Capítulo 34

Stanislaw Palieski cerró la puerta al amistoso commissario y se volvió hacia la huésped no invitada. La mujer parecía muy bonita con la luz iluminándole en el cabello.

– Estoy en deuda contigo, Maria -dijo-. Me temo que éste es un asunto terrible.

Maria asintió con una sonrisa. La primera regla, le habían dicho, era mantener a su caballero en buen estado de ánimo. Hasta la llegada del policía, lo había estado haciendo bastante bien, pensó.

– Podríamos dar un paseíto -sugirió.

Se dirigieron al sur, del brazo, hacia el Zattere. Los canales eran más anchos por esos lugares; los pavimentos, lisos. Aquí y allá, exuberantes rosas se desparramaban sobre sus cabezas desde los amurallados jardines.

Los mendigos estaban sentados en los portales, al sol, suplicando limosna. Por las ventanas abiertas salían los sonidos de personas comiendo; los de cacharros y cuchillos; alguien, en alguna parte, estaba tocando una flauta.

Palieski había pasado la mitad de su vida en Estambul, y ahora la presión de un brazo de mujer sobre el suyo, el ritmo de sus pasos, más pequeños -al principio torpes pero luego agradables-, su musical parloteo (cuando uno se detenía a escucharlo era poco más que eso), le devolvía inesperadamente a otro país, mucho tiempo atrás.

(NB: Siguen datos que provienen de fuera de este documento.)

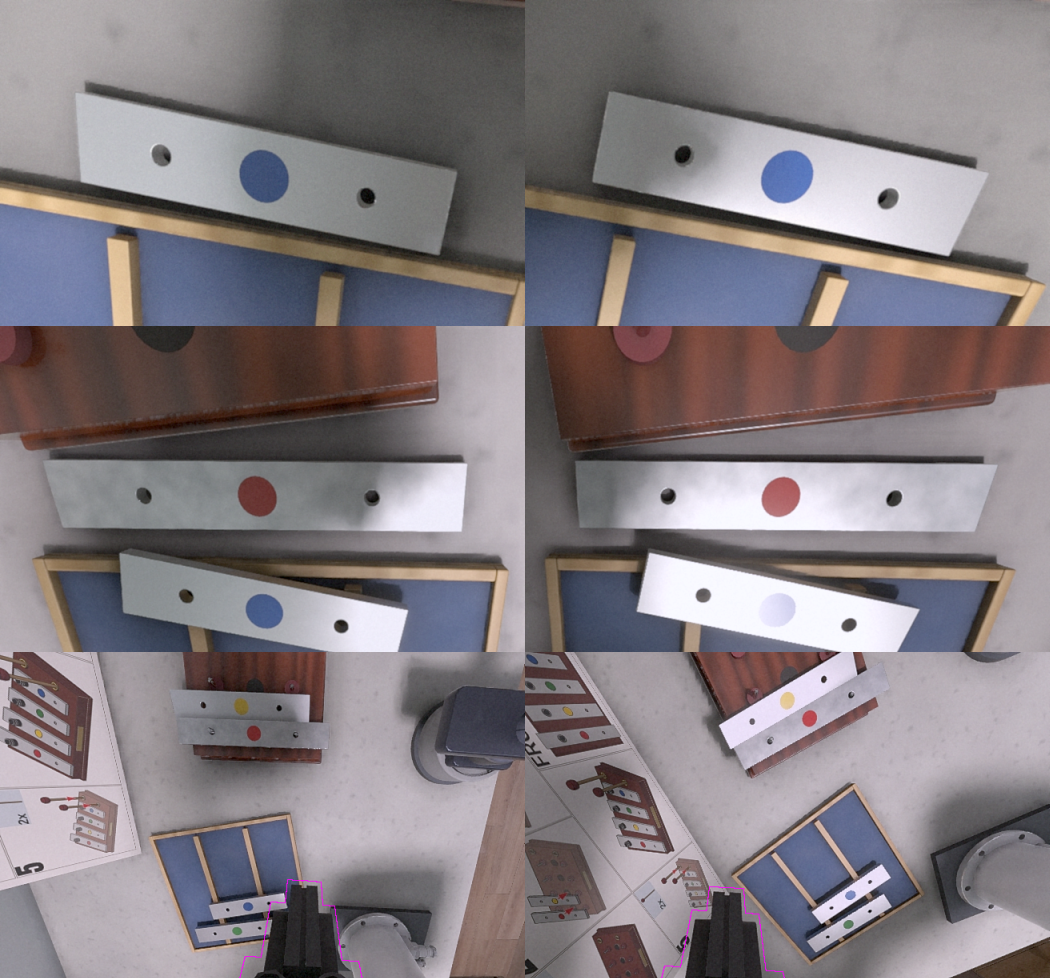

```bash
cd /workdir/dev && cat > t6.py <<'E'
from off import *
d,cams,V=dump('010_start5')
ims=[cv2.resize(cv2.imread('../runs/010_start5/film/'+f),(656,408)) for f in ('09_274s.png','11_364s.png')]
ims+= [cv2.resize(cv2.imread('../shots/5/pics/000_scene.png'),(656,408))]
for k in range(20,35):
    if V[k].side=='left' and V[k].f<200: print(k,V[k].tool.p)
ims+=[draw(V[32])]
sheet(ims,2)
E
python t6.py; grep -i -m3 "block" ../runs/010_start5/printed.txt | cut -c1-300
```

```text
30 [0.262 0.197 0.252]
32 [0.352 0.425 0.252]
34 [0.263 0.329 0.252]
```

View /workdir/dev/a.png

Sintió la mano de la joven en su nuca.

– ¿Te encuentras bien, caro mió?

Palieski se pellizcó en el puente de la nariz. Durante un instante cegador había visto a otra mujer con los ojos de su mente, y sentido la presión de su brazo en el suyo.

– Perdóname, María.

– Vamos. Ya hemos llegado -dijo María. Doblaron la esquina y allí estaba el Zattere, con la larga y baja silueta de La Giudecca al otro lado del agua, la iglesia de San Giorgio, y las velas pardas de las barcazas colgando en el aire del verano.

– Dime, Maria -dijo Palieski-. ¿De dónde eres?

Ella le apretó el brazo.

– De Venecia, tonto.

– Pero anoche… ¿Cómo es que viniste?

Maria asintió con la cabeza.

– Fue la signora Ruggerio. Dijo que debía.

Palieski soltó una débil risita. Ruggerio, por supuesto.

– Me alegro de que lo hicieras.

Maria volvió a apretarle el brazo.

– ¿Puedo tomar un helado? -dijo alegremente.